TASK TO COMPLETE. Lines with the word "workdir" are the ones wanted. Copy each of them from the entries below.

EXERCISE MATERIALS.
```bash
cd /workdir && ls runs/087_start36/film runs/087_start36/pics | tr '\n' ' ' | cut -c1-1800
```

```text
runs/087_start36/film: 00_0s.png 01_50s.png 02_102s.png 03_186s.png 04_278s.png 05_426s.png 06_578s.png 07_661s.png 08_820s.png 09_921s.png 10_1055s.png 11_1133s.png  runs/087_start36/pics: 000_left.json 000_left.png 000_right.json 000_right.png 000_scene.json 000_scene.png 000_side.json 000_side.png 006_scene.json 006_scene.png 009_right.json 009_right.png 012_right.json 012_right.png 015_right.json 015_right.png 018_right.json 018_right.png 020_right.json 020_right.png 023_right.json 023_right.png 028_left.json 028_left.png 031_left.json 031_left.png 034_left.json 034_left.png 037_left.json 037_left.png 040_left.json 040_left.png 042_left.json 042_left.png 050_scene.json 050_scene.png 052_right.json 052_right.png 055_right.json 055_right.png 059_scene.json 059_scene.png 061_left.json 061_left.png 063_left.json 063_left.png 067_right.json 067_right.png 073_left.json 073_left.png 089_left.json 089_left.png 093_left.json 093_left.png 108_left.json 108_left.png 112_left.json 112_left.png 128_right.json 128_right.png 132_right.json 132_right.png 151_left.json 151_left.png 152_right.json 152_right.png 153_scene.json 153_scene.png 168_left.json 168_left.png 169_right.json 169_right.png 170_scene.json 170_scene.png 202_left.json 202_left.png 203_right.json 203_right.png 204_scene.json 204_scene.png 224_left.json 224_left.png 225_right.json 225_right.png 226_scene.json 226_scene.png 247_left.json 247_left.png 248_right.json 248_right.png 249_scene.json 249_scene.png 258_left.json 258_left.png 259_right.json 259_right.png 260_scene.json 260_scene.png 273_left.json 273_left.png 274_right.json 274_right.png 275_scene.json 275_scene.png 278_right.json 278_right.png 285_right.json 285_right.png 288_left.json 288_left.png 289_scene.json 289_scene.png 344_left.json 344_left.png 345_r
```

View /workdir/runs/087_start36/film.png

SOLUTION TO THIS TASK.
cd /workdir && ls runs/087_start36/film runs/087_start36/pics | tr '\n' ' ' | cut -c1-1800
View /workdir/runs/087_start36/film.png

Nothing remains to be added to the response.